Komplett im Homeoffice arbeitet Lydia Puschnerus dieser Tage nicht. Mehrmals die Woche geht sie in die Schule, um ihre Willkommensklasse in Deutsch zu unterrichten. »Für unsere elf Schüler aus geflüchteten Familien ist der Unterricht häufig die einzige Möglichkeit, Deutsch zu sprechen«, sagt die Lehrerin. Auf digitalem Weg könnte sie sich das nicht vorstellen. »Die Jugendlichen brauchen den Kontakt.« Natürlich mache sie sich über Infektionen Gedanken. Alle Beteiligten müssten schließlich zur Schule hin- und auch wieder nach Hause kommen, meist mit dem ÖPNV. Daher »gibt es gibt trotz aller Maßnahmen ein Risiko«. Die Entscheidung zwischen Präsenz oder Online, Schulöffnung oder Lockdown sei letztlich eine Abwägung zwischen dem Recht auf Bildung und dem Gesundheitsschutz.
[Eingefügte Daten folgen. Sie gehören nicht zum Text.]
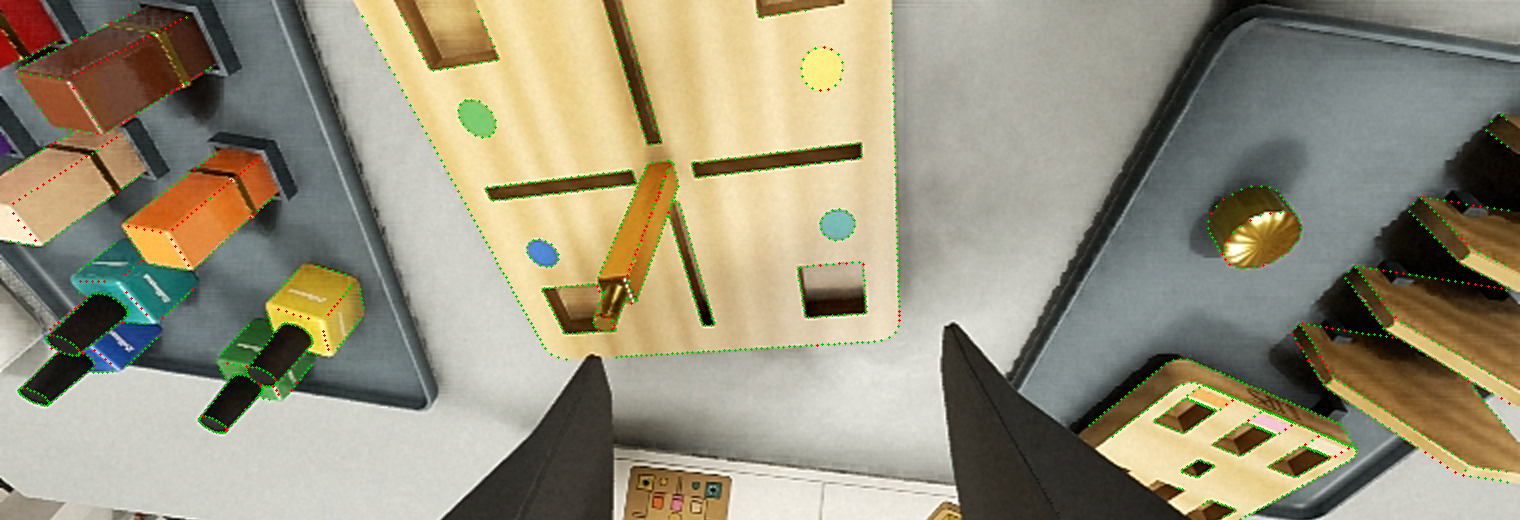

Da die Lerngruppe klein sei, könne sie alle Schüler mit Abstand zusammen in einem Raum unterrichten. Und das ausschließlich frontal und stets mit Maske, um möglichst wenig Bewegung zu haben. »Die reine Wissensvermittlung klappt«, sagt Puschnerus. Alles, was mit sozialer Interaktion zu tun hat, ist wegen Corona allerdings gestrichen: kein gemeinsames Frühstück am Montag, kein gemeinsames Mittagessen, kein Fußball in der Pause. »Präsenzunterricht in Coronazeiten ist vor allem eins – statisch und unpersönlich.«

Es sei ein komisches Gefühl, durch die verwaisten Gänge zu gehen und den Schulhof ganz ohne Leben zu sehen, sagt sie. Doch auch, wenn durch die vorsichtigen Lockerungsschritte schon bald wieder mehr Schüler regelmäßig in die Schulen gehen, ist klar: »Pädagogische Konzepte wie Gruppenarbeit oder Projekttage vertragen sich nicht mit einer Pandemie«, sagt Puschnerus. Die neue Corona-Realität bleibt Schülern und Lehrern wohl noch lange erhalten.